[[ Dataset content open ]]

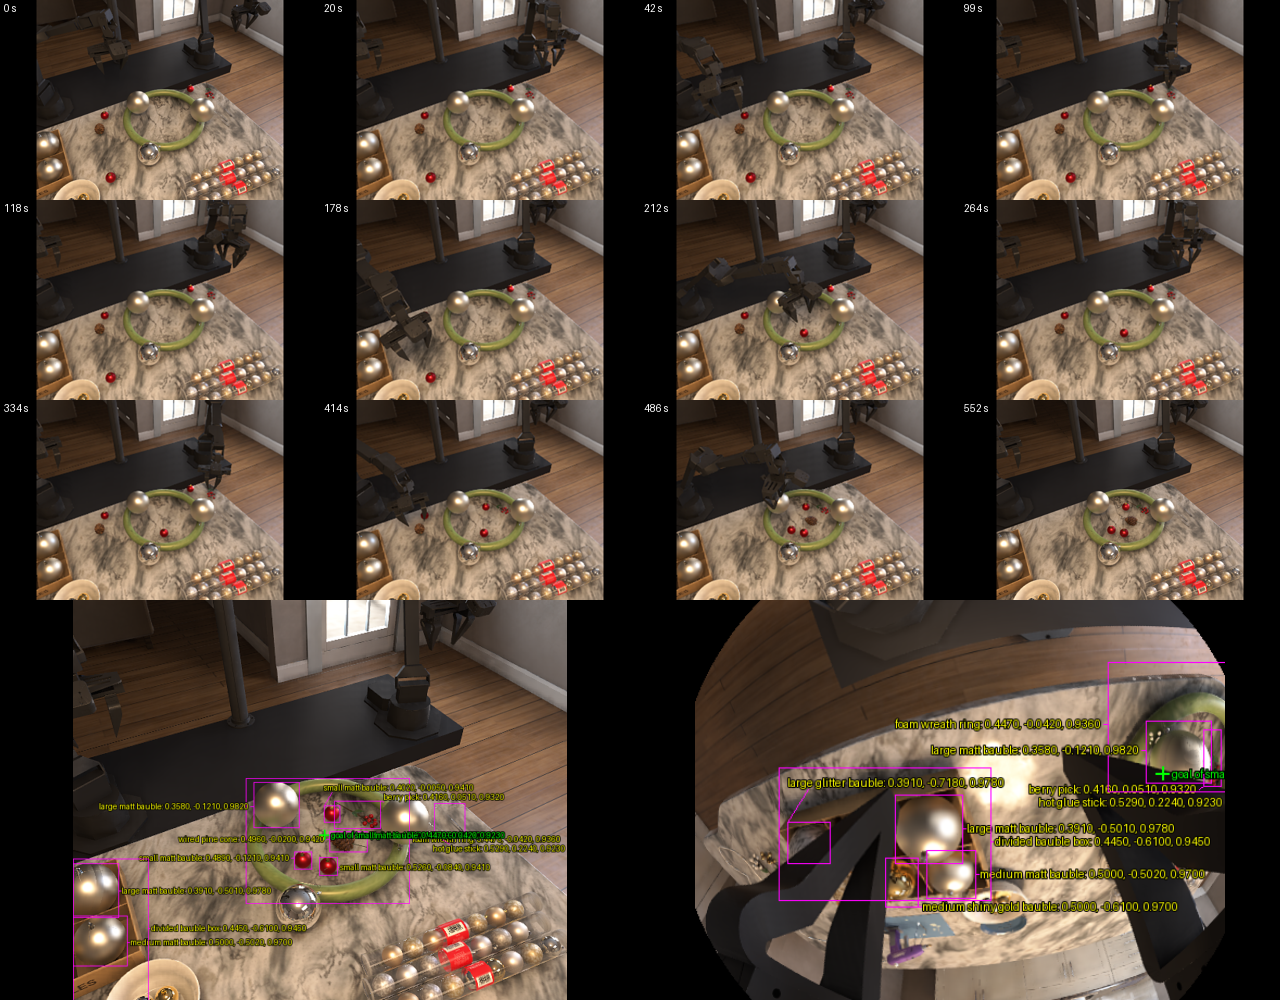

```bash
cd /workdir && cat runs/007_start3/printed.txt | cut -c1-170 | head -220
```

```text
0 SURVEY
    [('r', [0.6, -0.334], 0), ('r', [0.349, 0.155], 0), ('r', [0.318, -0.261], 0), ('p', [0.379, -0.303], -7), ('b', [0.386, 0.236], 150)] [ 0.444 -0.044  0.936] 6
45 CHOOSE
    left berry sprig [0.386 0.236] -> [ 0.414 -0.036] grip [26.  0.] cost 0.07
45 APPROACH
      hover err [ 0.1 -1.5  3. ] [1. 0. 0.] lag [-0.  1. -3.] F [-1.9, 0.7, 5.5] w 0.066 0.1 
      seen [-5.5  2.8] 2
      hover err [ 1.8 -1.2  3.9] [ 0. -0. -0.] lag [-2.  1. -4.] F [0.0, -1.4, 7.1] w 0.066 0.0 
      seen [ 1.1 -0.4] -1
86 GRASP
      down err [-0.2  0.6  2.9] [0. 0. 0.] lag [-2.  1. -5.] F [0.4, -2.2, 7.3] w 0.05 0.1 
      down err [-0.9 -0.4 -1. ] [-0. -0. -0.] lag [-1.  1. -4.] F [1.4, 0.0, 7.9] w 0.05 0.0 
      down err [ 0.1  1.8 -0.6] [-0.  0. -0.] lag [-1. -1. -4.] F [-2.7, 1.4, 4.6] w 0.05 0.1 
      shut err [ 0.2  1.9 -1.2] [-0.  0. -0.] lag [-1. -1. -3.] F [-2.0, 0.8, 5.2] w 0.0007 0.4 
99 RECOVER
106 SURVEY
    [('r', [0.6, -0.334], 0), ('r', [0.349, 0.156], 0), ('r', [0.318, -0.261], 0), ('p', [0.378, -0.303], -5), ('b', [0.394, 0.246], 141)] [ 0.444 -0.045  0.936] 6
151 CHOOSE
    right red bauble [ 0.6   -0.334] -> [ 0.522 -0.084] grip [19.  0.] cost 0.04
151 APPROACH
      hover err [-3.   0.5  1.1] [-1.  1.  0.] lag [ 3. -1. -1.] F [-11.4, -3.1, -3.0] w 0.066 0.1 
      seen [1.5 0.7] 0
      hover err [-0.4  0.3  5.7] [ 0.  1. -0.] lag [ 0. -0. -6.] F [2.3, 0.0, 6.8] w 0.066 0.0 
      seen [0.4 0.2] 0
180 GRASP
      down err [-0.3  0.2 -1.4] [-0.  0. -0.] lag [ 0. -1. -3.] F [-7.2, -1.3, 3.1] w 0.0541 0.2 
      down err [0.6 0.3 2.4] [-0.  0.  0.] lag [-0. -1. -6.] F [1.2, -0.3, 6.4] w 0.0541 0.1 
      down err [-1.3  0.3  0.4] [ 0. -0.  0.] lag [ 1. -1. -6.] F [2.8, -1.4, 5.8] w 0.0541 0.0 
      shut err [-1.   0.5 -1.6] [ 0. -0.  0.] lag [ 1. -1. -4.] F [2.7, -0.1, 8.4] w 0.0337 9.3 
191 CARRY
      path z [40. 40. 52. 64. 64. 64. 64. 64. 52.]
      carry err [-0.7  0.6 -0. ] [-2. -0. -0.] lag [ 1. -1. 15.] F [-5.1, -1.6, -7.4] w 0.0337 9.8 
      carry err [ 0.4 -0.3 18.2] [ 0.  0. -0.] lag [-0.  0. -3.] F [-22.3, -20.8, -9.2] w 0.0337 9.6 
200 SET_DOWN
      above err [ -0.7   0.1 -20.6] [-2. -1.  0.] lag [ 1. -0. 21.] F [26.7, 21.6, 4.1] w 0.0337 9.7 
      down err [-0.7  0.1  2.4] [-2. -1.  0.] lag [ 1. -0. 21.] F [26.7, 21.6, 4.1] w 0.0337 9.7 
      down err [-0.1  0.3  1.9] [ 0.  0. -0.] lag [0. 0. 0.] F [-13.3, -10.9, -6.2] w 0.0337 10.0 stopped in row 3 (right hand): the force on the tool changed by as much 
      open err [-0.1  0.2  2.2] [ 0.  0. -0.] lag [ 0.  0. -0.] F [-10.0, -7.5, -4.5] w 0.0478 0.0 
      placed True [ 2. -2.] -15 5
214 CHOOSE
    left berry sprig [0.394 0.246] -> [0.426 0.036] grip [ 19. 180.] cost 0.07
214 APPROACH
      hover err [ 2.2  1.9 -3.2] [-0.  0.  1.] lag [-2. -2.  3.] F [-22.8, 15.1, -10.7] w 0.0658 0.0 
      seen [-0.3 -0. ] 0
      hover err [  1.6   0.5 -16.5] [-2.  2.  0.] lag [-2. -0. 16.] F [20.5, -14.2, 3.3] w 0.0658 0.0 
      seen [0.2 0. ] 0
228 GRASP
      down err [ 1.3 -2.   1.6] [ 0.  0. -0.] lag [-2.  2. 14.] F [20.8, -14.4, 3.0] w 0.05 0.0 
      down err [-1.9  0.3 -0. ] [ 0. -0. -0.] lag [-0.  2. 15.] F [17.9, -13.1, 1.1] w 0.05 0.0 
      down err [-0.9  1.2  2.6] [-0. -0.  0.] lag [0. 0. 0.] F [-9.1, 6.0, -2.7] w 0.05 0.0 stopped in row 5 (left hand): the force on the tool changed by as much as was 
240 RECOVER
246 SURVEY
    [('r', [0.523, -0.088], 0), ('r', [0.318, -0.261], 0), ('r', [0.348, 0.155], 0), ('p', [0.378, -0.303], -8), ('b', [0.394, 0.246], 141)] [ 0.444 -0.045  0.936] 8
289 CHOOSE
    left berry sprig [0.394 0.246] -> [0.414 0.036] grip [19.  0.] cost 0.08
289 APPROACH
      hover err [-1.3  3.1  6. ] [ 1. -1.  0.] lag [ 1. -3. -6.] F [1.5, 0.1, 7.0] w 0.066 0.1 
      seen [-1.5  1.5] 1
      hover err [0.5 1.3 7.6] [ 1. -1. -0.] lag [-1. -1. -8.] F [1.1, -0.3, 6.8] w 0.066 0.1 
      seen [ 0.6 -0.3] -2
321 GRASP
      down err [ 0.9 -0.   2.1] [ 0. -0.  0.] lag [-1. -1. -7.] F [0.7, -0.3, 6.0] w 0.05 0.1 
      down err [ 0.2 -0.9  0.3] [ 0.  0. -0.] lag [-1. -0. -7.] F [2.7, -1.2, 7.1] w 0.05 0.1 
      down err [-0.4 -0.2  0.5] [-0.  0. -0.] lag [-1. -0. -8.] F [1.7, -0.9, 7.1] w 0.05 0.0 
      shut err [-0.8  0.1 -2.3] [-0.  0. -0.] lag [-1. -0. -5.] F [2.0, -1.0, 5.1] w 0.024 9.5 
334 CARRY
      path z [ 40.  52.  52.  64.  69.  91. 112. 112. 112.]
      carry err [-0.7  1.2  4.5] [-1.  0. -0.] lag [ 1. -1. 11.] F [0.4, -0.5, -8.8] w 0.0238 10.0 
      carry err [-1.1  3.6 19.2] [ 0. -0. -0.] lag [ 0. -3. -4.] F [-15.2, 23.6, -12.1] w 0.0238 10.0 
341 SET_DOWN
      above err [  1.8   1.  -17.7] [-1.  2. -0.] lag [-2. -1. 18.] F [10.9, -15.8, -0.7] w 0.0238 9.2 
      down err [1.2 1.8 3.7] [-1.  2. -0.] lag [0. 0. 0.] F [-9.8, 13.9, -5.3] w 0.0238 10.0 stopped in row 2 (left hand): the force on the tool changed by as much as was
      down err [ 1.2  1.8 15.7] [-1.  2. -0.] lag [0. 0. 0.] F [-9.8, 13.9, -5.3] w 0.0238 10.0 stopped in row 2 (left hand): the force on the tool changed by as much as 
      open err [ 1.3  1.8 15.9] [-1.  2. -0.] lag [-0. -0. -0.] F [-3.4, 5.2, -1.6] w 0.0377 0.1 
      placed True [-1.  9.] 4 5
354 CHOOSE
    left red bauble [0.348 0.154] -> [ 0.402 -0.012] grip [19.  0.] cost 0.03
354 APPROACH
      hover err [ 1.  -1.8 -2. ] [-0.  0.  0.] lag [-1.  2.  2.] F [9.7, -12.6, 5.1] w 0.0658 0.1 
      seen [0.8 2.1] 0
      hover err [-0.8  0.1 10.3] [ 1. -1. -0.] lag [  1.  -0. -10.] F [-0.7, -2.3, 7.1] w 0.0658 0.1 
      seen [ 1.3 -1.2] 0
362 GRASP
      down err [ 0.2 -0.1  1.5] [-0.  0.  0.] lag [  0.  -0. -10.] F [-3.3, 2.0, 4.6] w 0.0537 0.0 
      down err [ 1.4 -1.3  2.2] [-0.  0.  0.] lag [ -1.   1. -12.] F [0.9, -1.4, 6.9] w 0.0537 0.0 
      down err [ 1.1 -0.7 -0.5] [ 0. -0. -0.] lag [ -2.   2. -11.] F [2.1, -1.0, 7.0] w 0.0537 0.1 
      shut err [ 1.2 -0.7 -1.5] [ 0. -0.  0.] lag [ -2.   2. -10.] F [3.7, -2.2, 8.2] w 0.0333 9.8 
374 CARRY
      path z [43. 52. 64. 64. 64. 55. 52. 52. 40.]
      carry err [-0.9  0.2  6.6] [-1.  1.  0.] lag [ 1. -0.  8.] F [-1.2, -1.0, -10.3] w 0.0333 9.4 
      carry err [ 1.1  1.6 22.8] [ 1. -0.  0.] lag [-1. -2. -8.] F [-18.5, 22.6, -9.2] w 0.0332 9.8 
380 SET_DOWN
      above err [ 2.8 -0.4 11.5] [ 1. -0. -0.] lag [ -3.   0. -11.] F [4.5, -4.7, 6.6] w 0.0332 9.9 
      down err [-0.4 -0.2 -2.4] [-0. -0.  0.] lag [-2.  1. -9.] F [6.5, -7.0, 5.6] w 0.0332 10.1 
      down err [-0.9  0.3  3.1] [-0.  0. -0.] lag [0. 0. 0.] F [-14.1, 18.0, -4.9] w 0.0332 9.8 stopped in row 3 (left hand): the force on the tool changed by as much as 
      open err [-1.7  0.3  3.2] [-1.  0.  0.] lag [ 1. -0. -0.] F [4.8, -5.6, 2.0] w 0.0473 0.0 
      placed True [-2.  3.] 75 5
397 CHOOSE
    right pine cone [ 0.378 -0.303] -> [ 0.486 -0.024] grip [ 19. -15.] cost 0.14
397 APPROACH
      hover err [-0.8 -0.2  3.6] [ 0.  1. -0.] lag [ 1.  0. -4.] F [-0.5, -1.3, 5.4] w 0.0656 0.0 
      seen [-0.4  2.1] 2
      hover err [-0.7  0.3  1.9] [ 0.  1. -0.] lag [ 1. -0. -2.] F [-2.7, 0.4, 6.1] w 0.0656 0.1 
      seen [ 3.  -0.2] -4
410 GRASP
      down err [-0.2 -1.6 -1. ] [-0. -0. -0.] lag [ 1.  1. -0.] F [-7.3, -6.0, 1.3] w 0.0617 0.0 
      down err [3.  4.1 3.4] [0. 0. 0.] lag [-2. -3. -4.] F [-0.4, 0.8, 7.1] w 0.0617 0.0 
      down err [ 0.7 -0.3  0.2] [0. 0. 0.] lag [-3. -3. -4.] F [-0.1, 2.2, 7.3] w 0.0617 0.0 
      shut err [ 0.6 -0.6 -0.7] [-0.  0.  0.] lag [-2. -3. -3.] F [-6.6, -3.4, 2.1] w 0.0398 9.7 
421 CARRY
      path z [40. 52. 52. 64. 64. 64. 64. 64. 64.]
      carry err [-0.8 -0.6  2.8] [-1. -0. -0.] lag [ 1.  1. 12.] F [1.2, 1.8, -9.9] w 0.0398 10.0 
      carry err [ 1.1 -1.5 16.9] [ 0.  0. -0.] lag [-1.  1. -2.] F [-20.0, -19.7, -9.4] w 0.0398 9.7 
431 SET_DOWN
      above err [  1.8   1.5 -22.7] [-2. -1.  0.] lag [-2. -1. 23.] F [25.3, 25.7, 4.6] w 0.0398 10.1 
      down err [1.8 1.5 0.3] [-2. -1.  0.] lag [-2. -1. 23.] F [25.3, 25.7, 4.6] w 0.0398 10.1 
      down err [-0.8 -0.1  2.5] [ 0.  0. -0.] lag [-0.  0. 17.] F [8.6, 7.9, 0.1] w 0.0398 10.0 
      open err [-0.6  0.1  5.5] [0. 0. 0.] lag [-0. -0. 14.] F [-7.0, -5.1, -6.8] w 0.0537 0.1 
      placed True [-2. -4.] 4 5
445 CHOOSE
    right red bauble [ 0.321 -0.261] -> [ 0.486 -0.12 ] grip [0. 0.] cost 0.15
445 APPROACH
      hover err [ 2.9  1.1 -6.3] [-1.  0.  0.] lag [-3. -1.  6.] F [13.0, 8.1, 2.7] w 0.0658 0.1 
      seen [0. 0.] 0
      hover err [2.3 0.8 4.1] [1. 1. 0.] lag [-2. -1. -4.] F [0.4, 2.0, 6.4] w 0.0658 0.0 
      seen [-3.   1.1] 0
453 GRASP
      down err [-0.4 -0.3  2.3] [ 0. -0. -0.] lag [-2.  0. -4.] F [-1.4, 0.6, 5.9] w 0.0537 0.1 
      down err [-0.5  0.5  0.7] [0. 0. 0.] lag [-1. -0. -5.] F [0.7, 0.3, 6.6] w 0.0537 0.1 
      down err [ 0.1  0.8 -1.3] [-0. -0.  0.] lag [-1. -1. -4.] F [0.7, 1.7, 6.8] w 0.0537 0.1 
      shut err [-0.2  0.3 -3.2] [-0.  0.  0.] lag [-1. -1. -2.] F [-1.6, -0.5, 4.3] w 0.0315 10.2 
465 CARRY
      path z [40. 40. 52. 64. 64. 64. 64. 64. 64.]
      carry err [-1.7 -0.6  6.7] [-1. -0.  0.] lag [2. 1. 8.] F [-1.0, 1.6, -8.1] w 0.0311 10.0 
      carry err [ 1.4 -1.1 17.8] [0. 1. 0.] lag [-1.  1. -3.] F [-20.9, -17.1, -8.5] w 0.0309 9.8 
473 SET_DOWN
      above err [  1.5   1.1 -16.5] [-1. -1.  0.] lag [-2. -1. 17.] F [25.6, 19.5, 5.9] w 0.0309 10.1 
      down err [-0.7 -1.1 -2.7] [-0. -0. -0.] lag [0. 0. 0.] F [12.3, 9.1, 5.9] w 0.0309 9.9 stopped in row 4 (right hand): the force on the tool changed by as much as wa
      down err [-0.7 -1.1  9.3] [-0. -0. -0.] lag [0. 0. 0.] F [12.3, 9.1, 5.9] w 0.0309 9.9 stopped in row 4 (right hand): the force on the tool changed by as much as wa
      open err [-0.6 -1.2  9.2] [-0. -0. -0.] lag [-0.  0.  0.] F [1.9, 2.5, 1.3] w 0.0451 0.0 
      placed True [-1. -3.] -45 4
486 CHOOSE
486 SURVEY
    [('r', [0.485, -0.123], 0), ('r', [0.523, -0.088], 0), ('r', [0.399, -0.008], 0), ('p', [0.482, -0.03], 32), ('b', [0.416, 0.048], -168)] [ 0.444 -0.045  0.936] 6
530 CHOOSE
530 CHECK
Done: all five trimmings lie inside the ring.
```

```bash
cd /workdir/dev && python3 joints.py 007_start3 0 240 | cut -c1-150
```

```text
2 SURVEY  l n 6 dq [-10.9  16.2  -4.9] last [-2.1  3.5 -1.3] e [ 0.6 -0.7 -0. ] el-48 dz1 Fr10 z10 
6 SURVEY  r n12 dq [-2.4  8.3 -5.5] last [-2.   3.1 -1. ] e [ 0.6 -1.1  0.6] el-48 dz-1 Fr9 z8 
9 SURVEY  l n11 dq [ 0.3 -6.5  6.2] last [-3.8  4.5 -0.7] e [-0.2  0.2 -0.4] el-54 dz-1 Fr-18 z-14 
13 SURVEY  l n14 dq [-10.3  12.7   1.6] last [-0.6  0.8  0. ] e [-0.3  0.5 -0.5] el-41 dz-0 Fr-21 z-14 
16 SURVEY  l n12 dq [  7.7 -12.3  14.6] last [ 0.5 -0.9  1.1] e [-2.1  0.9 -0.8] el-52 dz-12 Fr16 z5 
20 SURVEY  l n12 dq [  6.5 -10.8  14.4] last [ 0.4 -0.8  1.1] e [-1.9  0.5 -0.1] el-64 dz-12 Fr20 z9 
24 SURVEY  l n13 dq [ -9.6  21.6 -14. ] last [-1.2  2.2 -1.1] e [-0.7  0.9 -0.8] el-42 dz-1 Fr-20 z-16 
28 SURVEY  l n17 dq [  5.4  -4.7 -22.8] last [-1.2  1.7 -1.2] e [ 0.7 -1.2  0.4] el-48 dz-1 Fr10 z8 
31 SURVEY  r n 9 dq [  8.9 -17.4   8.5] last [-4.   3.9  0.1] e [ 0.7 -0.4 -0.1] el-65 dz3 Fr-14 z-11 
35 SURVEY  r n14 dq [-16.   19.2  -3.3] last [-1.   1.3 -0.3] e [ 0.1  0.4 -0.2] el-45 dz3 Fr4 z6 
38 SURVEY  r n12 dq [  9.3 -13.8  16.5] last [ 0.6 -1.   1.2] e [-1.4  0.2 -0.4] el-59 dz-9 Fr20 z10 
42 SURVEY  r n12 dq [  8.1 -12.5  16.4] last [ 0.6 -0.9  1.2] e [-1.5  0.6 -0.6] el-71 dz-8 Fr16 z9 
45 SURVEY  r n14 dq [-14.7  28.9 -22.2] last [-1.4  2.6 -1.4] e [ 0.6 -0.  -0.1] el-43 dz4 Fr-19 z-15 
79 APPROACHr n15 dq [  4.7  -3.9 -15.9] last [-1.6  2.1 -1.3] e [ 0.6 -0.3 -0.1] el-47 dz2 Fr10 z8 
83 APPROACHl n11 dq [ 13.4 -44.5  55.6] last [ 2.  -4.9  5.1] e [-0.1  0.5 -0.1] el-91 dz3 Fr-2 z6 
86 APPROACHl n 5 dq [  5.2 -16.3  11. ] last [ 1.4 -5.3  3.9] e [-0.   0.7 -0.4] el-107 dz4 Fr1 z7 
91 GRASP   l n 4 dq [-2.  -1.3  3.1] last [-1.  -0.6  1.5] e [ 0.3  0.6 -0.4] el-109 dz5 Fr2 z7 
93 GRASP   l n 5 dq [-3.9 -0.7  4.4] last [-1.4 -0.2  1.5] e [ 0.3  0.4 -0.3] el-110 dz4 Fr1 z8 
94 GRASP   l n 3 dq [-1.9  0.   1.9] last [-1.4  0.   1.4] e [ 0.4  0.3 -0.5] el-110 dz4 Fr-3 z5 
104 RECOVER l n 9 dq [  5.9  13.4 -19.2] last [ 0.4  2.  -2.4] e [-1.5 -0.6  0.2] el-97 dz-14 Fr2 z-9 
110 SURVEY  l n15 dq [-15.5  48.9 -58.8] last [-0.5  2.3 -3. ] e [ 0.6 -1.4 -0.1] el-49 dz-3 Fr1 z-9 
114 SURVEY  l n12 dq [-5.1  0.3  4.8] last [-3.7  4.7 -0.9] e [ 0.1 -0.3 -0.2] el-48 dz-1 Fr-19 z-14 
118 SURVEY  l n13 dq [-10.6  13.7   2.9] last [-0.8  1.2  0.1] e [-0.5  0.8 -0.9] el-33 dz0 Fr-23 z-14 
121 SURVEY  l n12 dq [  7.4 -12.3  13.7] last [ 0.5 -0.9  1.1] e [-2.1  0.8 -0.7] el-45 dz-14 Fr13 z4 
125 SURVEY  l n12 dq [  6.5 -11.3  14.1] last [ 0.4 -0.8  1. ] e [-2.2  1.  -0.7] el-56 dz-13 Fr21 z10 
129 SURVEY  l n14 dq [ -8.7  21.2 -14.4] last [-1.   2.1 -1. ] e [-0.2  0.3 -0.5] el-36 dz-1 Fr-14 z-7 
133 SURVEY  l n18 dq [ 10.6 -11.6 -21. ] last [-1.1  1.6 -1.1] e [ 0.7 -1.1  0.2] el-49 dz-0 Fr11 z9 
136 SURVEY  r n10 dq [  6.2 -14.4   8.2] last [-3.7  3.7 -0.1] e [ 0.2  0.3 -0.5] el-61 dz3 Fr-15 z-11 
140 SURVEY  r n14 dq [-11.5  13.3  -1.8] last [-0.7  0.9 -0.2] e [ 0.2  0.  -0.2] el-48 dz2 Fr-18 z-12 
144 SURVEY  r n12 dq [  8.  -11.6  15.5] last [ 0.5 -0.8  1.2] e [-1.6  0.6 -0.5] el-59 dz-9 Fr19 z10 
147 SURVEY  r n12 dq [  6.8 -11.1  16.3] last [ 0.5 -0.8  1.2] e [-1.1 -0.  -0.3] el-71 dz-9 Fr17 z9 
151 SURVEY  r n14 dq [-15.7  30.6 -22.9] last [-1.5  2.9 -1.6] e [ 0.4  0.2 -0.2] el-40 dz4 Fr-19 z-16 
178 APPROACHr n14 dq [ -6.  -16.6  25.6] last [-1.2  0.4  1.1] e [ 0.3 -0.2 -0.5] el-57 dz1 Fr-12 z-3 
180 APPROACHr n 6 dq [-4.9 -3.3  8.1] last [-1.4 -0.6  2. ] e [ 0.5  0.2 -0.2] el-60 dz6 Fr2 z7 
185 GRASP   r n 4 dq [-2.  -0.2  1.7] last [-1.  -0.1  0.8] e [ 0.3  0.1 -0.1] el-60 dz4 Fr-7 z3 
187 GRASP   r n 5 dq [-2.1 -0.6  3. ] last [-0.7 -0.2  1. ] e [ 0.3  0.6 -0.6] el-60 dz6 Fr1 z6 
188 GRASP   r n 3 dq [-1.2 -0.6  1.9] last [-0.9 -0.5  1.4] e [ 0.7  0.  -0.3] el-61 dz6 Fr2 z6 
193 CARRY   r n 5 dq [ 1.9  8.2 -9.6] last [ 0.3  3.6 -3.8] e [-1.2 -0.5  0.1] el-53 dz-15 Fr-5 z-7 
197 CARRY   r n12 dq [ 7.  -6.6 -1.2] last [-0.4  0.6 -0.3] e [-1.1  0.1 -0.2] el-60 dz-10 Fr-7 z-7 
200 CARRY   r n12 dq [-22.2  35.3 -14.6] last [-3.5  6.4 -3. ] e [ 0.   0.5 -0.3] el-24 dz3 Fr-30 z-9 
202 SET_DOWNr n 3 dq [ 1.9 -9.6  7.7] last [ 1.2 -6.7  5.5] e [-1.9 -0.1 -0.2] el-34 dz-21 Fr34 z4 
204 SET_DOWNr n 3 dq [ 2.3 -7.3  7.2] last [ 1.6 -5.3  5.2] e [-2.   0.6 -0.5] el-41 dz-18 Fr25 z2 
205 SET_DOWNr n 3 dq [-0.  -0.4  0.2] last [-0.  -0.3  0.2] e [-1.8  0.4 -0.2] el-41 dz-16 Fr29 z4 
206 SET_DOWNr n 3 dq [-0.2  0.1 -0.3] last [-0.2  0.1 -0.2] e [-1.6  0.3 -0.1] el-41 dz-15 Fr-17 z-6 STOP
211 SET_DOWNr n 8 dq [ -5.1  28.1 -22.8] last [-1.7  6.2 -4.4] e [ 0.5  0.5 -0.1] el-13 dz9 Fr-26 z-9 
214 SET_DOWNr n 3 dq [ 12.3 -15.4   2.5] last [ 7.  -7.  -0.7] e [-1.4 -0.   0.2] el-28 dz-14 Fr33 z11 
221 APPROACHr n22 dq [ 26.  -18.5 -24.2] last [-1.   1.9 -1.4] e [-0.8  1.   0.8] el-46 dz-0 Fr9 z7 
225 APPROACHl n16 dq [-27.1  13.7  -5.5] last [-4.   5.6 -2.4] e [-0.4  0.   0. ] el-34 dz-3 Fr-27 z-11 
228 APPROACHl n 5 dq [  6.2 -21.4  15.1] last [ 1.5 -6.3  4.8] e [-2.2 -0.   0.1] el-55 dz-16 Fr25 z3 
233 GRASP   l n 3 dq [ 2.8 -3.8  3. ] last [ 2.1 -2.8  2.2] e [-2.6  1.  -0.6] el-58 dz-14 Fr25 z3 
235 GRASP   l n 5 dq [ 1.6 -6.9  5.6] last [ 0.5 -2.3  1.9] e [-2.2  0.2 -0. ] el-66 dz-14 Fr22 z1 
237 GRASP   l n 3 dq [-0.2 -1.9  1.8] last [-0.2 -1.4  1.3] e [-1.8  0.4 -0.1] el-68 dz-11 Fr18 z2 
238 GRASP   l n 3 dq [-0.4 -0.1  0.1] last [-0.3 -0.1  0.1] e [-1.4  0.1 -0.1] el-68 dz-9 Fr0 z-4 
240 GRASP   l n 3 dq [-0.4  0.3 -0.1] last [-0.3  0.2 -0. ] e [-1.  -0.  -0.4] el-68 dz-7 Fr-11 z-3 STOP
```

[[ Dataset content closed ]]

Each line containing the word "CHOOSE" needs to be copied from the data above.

45 CHOOSE
151 CHOOSE
214 CHOOSE
289 CHOOSE
354 CHOOSE
397 CHOOSE
445 CHOOSE
486 CHOOSE
530 CHOOSE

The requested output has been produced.